The crystals are the most expensive. Not just the gems themselves, but the fee for manual application. Thousands of tiny jewels are glued onto the dress by hand, arranged in intricate patterns to reflect light and dazzle the judges. My dress has 1,300 stones: clear crystal for the bodice, matte opal for the ribbons, and three different shades of pink for the roses. I pick them out myself, holding each sample up to the fluorescent lights in my dressmaker’s studio, squinting as I try to discern the difference between a 6.2 mm Indian Pink and 4.0 mm Vintage Rose.

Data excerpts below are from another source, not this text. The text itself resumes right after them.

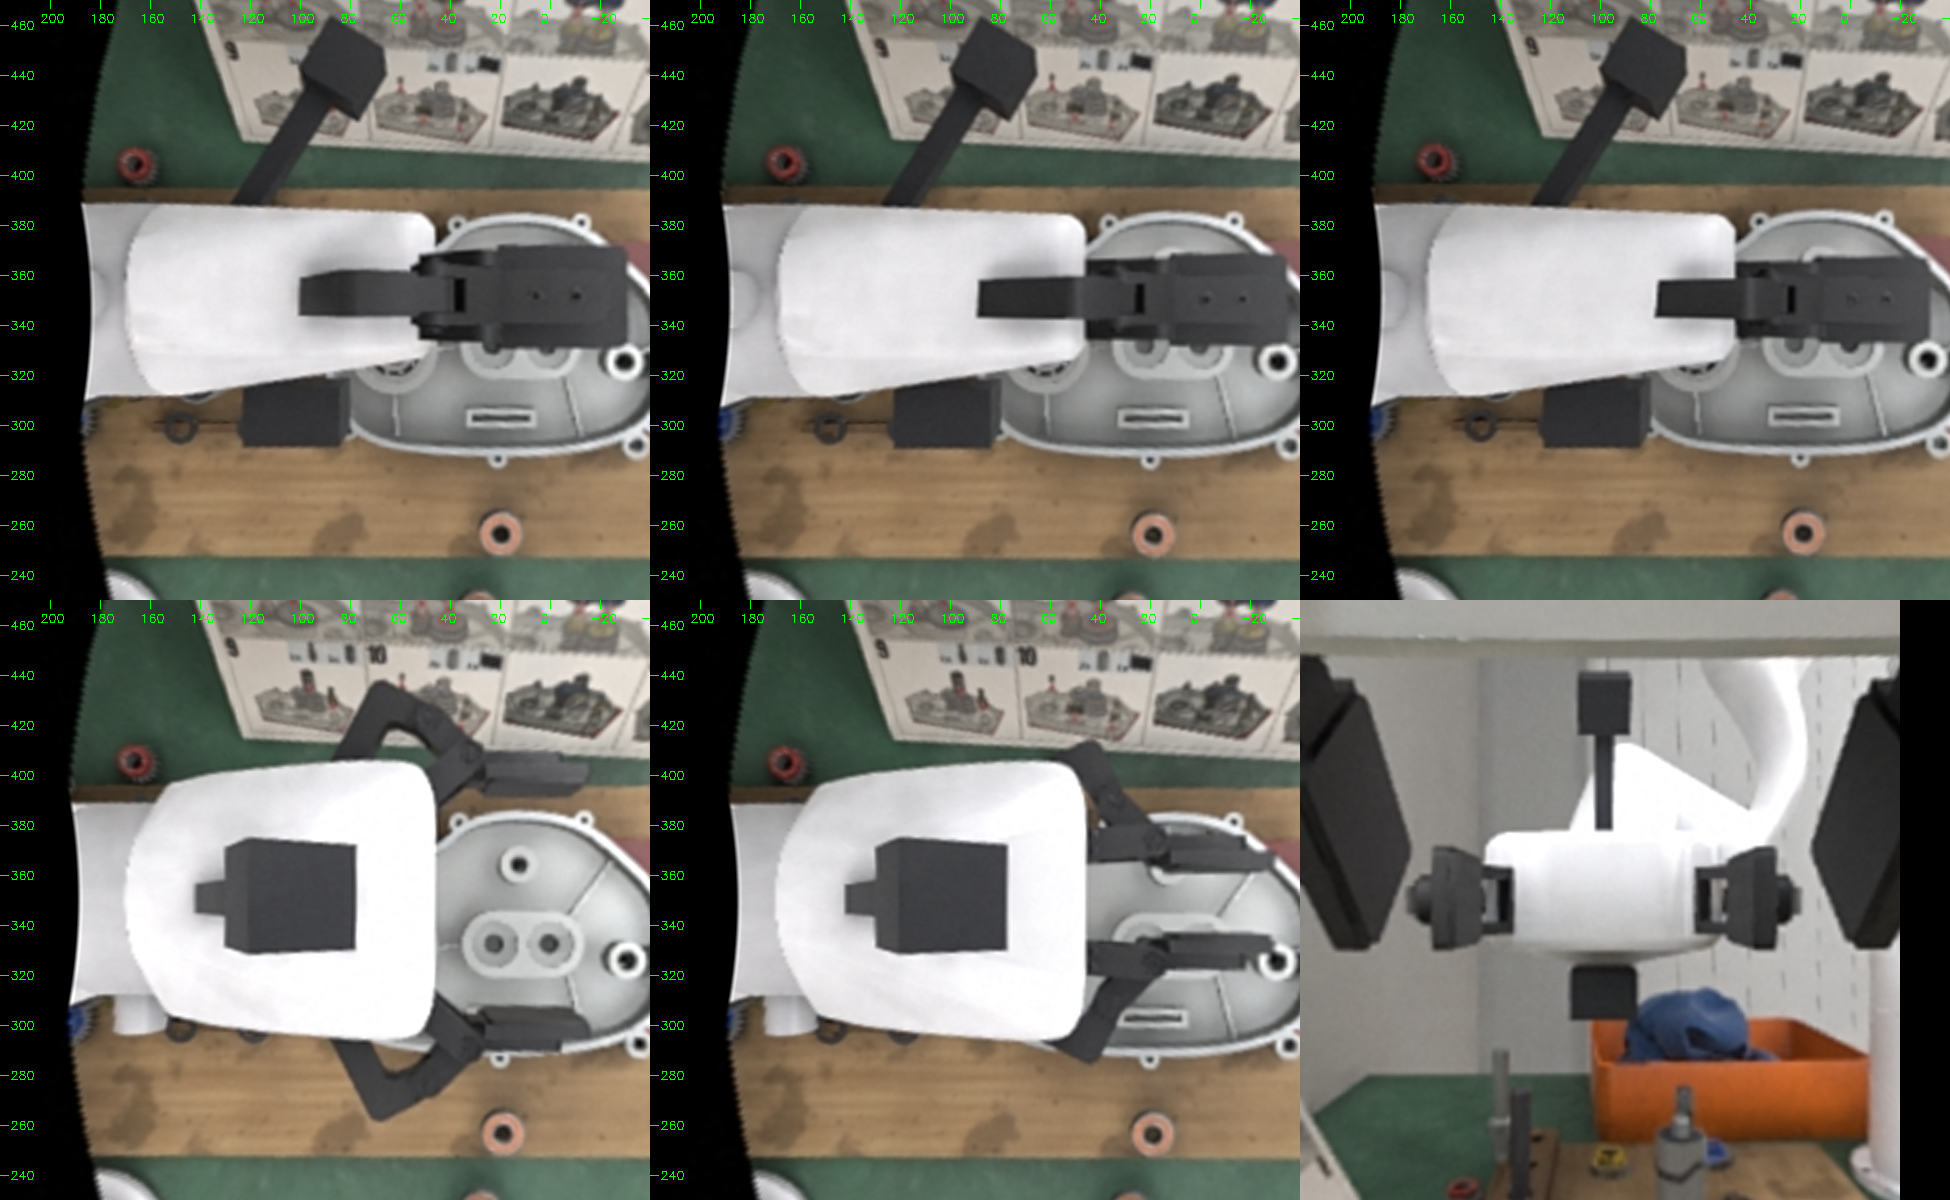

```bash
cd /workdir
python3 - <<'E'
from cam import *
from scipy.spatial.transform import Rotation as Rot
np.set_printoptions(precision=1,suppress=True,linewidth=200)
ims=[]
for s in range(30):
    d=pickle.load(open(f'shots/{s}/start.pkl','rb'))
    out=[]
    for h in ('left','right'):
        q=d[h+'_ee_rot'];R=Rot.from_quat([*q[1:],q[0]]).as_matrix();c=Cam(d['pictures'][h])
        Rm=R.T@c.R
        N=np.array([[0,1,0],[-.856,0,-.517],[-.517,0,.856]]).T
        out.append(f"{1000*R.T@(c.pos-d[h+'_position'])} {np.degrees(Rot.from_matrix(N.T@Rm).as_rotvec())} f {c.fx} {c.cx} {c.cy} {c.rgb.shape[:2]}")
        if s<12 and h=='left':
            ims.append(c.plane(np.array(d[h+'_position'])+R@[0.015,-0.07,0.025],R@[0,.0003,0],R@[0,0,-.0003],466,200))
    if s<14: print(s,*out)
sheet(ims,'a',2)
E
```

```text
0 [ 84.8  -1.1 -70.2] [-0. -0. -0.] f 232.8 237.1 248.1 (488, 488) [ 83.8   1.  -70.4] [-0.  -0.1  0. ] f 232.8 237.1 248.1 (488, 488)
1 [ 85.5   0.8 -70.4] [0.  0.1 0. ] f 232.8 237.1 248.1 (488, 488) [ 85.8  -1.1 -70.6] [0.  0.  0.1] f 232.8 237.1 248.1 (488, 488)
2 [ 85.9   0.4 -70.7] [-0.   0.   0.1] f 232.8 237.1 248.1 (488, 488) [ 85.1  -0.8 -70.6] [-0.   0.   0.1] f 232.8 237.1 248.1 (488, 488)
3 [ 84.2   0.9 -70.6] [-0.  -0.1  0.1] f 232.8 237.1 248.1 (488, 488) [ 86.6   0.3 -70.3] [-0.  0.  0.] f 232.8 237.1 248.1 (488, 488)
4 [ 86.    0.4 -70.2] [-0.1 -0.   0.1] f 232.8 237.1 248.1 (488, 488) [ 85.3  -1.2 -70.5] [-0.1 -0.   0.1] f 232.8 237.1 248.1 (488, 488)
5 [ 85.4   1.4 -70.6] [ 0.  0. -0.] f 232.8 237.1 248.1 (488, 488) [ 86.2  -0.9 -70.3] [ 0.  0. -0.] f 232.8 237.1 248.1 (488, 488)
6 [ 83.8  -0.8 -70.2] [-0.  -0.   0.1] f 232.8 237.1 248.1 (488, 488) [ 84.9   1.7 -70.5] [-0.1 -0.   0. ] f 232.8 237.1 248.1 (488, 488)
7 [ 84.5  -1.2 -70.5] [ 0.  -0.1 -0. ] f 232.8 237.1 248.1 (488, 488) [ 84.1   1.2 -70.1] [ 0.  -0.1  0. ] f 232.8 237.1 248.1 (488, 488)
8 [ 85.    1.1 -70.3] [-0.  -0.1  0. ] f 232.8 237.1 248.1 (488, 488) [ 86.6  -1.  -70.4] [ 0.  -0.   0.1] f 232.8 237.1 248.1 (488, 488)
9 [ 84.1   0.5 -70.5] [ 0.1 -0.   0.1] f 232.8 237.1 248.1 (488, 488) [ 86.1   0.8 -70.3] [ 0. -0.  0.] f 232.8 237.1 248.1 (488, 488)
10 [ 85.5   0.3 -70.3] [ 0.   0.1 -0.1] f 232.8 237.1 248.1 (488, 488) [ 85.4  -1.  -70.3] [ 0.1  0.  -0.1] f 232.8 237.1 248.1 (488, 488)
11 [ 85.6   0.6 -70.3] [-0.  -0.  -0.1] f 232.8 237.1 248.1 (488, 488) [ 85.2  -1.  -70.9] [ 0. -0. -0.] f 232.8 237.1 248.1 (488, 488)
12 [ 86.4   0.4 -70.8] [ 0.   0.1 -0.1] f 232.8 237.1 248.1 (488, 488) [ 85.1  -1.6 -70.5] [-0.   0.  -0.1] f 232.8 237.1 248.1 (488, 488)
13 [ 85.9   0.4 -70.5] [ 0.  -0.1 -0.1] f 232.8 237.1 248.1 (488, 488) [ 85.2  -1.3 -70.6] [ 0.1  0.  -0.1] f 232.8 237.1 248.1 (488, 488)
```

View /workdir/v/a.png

I am 16 and miserable. I am back on the ice, but after being off for months, my knees ache and my hips pull and my weakened ankles wobble. I skate slowly now and jump close to the ground. The brace is gone, but the knife in my back saws with each landing. I watch the younger kids land their double jumps for the first time, hopping up and down on their toe-picks and shouting, “I did it!” I watch my old rivals land triple jumps, watch them fly off for the National Championships and come home with trophies. My back bends no more, every stab of pain a reminder that I am not what I once was.
I try on my new dress and wonder how such tiny crystals could become so heavy. They weigh on my chest, although the silk skirt lifts effortlessly when I twirl in front of the mirror. I admire the perfect stitches, the painted roses, the corset back, the thousands of glittering crystals. It is the most beautiful dress I have ever seen, and yet, I also hate it. I hate that I made this beautiful, expensive, useless thing. I hate that I still feel hollow when I put it on.
I am 17 and tired. I am tired of skating, tired of pain, tired of feeling worn down. I wonder what it would be like to hang up my skates, to give in to my body and quit. But then I remember the little girl who wanted nothing more than to dance on the ice, who skated every day until her fingers turned purple. I owe it to her to keep trying, to do the thing she loved. So I continue despite the pain. I get new music, a new routine … all I need is a dress. I imagine a white dress with pink roses and ribbons lacing up the back, a dress so beautiful that simply putting it on will make me fall in love.
Today I am competing. My new dress hangs outside my closet door. A bottle of little white pills sits on my dresser: painkillers that allow me to perform an approximation of my old spins. I do not compete to win a medal. I compete because it is what I have always done, because I have endured so much to be able to skate. And it would be such a shame for that beautiful dress, with its white ribbons softly lacing up my back, to sit in my bedroom unworn.